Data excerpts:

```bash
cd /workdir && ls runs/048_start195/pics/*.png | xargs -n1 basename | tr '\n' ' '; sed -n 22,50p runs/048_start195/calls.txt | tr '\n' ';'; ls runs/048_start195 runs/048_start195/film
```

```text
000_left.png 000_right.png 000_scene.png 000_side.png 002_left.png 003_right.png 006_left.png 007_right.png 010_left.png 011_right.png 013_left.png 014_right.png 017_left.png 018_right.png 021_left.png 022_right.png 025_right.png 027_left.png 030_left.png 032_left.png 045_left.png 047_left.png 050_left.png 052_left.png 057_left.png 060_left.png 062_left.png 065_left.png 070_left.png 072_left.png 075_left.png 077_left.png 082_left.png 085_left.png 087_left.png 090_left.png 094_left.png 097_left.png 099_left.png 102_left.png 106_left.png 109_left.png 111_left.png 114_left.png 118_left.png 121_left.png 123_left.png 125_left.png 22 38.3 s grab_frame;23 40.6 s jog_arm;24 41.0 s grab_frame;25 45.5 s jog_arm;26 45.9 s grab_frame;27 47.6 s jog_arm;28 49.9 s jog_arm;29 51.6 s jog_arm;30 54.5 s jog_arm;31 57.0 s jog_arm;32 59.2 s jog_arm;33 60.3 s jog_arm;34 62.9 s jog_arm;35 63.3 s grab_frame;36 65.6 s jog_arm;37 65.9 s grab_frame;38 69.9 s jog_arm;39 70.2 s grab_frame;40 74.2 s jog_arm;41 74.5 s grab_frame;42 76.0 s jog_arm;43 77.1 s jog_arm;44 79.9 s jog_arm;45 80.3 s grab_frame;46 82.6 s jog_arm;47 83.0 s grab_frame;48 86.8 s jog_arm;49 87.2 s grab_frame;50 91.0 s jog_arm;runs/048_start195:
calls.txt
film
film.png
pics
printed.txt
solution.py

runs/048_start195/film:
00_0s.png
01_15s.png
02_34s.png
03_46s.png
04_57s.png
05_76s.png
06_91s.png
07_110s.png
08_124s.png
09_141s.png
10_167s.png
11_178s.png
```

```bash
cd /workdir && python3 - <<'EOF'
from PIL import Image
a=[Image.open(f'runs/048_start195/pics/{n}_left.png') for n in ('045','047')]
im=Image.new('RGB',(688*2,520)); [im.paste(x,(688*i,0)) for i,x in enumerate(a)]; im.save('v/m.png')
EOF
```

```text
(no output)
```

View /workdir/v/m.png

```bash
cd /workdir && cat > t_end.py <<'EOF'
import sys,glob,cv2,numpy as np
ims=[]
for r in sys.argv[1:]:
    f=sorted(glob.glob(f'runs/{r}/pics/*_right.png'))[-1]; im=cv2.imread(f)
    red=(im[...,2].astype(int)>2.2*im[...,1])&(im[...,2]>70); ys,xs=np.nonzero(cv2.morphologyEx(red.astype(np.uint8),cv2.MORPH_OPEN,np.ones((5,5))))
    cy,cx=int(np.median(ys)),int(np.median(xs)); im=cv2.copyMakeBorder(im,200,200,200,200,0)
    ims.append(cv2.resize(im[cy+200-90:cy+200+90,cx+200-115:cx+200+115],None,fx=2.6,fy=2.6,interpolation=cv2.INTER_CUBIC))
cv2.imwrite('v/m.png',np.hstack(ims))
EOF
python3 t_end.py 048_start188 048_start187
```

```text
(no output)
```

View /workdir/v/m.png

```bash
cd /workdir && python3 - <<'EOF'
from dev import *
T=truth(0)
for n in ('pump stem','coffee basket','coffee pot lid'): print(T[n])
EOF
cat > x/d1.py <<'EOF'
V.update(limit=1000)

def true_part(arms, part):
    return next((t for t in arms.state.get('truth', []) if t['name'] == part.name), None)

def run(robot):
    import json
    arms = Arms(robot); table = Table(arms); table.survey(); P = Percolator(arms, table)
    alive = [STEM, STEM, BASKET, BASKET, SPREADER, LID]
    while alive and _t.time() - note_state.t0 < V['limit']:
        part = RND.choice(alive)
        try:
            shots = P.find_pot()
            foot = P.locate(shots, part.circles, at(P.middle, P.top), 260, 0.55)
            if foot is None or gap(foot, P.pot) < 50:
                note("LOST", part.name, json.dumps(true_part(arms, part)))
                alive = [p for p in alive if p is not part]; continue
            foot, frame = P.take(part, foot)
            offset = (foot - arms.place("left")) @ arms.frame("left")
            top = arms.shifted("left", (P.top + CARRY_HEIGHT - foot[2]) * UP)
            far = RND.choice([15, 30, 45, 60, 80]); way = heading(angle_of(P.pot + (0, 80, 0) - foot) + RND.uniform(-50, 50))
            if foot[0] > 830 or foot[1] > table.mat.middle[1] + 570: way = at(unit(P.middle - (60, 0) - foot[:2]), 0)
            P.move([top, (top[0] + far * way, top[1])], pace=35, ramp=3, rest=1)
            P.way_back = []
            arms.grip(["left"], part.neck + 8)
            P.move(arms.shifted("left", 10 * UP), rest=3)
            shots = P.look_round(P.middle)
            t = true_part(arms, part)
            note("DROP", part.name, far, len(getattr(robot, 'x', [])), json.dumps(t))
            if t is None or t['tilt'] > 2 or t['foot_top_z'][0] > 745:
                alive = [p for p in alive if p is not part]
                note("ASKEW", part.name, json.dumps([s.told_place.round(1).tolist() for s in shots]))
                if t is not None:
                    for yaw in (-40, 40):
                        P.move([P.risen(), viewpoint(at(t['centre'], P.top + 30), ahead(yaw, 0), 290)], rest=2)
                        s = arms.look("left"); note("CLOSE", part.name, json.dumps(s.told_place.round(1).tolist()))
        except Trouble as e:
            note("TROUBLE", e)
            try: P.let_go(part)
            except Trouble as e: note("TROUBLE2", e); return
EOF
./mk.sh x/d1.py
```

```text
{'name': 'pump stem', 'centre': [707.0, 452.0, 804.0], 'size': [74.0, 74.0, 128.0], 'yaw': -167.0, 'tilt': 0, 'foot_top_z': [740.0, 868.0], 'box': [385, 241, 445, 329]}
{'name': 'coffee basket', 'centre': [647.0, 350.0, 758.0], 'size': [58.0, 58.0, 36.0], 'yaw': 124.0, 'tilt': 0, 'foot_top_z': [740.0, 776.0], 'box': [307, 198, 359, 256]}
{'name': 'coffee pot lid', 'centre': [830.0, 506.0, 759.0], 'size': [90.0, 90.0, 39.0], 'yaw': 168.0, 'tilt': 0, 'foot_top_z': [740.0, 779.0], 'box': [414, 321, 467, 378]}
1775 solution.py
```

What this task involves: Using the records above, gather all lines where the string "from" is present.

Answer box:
from PIL import Image
from dev import *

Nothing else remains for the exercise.